Pronto fui cogiendo la rutina propia de Rusia y especialmente del barrio. Antes de las siete de la tarde teníamos que estar en casa, para así burlar los peligros que pudiera traernos la noche, evitar a los perros callejeros, sujetar bien las bolsas a la salida del supermercado para evitar los hurtos, procurar no hablar en español en la medida de lo posible hasta que llegáramos al centro de Moscú y esperar en casa por las noches a que viniera Mijail Triepliov. Eso era indispensable. Ya desde la primera noche Polina y yo cogimos la costumbre de bajar al supermercado y hacernos con una botella de vino de nuestra tierra. Así podríamos reproducir nuestras tertulias madrileñas bajo techo ruso, sin perder la esencia española del vino. El primer día que la baboulinka nos vio con el vino puso el grito en el cielo- ¡Ya estáis con "la rojaza"! ¡Os volveréis alcohólicas! ¡Me vais a volver loca!- Polina y yo no pudimos más que echarnos a reír y seguir bebiendo aquella "rojaza" bajo la luz de las velas. Pronto me enteré de que Mijail tenía novia y tenían planes de boda, y aquello me hizo desilusionarme un poco. ¡Seré tonta! ¡Qué esperaba yo tener con una persona con la que no puedo ni hablar! Aún así le esperaba, le esperaba ansiosamente y me comía la tierra de las macetas del balcón por no arrancarme las uñas.

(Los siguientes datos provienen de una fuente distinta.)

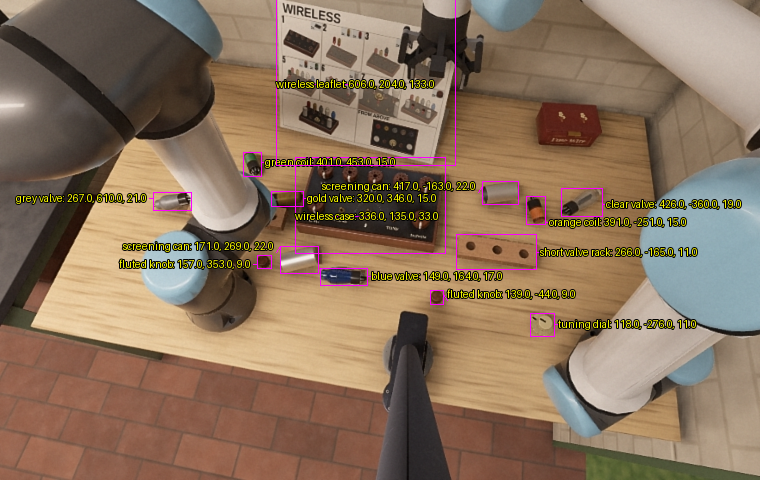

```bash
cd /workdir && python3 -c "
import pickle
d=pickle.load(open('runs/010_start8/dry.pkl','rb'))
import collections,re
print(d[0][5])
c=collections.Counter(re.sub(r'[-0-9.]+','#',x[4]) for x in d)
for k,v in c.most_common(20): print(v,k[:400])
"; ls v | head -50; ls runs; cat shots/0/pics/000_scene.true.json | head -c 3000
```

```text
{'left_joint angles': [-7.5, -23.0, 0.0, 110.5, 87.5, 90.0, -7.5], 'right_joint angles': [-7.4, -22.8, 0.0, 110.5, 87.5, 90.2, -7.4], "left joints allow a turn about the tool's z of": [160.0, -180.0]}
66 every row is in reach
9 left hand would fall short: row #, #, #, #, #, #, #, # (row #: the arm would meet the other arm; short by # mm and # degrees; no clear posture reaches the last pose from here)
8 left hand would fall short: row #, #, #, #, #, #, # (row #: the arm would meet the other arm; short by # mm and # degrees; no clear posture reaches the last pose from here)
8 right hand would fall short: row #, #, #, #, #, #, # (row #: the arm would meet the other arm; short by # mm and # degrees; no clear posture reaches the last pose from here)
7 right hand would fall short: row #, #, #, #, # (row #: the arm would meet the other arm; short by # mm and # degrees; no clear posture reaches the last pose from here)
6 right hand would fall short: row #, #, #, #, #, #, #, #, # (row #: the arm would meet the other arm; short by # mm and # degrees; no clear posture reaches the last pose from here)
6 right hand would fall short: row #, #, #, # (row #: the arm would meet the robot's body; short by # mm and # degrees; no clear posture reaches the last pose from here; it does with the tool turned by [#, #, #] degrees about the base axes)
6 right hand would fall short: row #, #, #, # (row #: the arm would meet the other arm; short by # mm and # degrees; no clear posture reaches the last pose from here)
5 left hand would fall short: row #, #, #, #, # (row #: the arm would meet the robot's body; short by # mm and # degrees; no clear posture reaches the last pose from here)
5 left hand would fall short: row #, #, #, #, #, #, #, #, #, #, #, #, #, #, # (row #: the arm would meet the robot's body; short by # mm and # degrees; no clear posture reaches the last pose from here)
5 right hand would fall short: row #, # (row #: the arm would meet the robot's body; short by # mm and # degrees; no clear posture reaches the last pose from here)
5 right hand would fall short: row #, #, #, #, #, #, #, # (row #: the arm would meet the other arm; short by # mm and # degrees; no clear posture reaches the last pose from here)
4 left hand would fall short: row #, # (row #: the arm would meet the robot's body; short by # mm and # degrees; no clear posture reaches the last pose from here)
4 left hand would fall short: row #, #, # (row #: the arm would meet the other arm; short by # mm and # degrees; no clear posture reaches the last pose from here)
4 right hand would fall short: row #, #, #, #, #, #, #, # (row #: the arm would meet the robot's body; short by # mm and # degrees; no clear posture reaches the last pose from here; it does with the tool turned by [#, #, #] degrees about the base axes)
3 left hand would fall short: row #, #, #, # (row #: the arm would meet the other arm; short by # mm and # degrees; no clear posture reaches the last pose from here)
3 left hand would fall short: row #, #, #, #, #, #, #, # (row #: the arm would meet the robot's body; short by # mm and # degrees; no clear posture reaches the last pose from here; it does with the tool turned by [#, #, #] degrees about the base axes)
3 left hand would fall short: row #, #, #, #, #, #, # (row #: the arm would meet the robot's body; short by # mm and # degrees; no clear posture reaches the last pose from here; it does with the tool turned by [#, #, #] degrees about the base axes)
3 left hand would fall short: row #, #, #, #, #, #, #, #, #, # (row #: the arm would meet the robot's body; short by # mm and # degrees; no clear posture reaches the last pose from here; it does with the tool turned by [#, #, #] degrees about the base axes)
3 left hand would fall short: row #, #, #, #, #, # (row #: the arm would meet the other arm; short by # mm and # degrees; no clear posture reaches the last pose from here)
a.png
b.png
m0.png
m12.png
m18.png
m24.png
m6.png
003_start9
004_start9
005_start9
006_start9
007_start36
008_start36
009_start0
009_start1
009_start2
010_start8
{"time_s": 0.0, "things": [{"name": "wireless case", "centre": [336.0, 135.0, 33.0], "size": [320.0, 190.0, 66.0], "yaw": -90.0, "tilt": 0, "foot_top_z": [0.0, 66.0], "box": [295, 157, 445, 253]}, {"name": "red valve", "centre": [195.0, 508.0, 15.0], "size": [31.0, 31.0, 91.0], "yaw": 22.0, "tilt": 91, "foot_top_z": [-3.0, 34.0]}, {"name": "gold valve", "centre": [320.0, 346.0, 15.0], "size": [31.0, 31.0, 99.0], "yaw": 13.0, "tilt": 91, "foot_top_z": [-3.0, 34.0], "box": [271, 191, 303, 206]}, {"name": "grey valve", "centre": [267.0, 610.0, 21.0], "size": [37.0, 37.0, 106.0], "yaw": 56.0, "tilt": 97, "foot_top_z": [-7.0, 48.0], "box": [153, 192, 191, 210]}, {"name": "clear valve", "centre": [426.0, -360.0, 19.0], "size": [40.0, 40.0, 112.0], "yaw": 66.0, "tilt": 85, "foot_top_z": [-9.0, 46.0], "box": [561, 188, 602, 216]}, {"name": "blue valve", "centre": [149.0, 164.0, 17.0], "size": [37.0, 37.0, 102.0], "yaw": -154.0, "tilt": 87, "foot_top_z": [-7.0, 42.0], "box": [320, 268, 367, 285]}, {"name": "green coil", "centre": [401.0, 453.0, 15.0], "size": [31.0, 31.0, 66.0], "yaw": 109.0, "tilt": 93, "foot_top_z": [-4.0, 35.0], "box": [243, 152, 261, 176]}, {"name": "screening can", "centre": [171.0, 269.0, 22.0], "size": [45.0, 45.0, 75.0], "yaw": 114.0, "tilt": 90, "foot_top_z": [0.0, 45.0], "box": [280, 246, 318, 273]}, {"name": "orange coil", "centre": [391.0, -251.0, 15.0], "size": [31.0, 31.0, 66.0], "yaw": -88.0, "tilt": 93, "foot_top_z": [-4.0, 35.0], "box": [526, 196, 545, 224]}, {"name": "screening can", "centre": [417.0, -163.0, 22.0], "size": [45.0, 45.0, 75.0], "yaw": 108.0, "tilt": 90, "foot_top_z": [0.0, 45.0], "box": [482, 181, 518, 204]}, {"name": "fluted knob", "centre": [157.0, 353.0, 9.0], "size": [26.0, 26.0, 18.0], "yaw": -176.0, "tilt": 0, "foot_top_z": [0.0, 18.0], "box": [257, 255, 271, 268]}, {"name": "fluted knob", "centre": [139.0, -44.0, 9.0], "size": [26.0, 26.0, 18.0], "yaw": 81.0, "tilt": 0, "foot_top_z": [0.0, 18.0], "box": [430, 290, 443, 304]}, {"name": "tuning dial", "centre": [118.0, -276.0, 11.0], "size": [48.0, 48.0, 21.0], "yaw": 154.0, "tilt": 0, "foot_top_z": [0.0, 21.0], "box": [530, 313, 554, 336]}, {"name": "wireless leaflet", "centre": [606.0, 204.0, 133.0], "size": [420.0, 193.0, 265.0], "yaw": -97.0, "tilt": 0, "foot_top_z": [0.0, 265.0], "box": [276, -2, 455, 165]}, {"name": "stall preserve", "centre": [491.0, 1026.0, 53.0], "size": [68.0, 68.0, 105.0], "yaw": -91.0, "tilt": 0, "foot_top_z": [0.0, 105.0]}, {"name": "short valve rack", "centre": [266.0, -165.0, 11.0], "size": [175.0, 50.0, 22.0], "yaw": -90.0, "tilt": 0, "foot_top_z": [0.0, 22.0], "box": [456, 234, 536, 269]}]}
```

A la mañana siguiente cogimos el autobús para poder acercarnos en metro al centro. No hablé en todo el camino y aún así me sentía como un animal de zoológico observada como si fuera de otra especie. El color que cogí durante todo el mes de Julio en Sevilla no me ayudaban a deshacerme de mi exotismo, al que algunas personas mirarían con curiosidad, otras con entusiasmo y otras con recelo. En Rusia es donde pude sentir por primera vez la extraña sensación de sentirte extranjero. El Metro resultó ser tan espectacular como contaban las guías: Lámparas de araña, encofrados, puestos de comida con el característico olor a las empanadas recién horneadas y también había manadas de perros callejeros, pero en este caso eran amistosos e incluso tenían estudiado a quién pedir comida y a quién no consiguiendo sus objetivos mediante actuadas caras perrunas de pena. Subían a los atestados vagones del tren y sabían dónde debían bajarse. Los trenes pasaban como cohetes uno detrás de otro y lleno de personas de 2 metros de altura de media, agarrados a los distintas barras que había dispuestas por el vagón, haciéndonos sentir a Polina y a mi como dos pequeñas criaturas observadas por sus rarezas. Tanto las mujeres como los hombres poseían una belleza inusual. Ellas, subidas a altos tacones con ropa exuberante, caras preciosas maquilladas con esmero. Ellos, hombres altos, fuertes, en su mayoría rubios, con rudas facciones y ojos inquisidores. Me sentía entre fascinada y abrumada por aquella extrañeza a la que me presentaba. Luego, cuando la policía me detuvo en alguna ocasión para pedirme el pasaporte pude entender que no sabían bien donde encasillarme y pocas veces me preguntaban si era española, más bien se preguntaban si procedería de Iraq o de Afganistán.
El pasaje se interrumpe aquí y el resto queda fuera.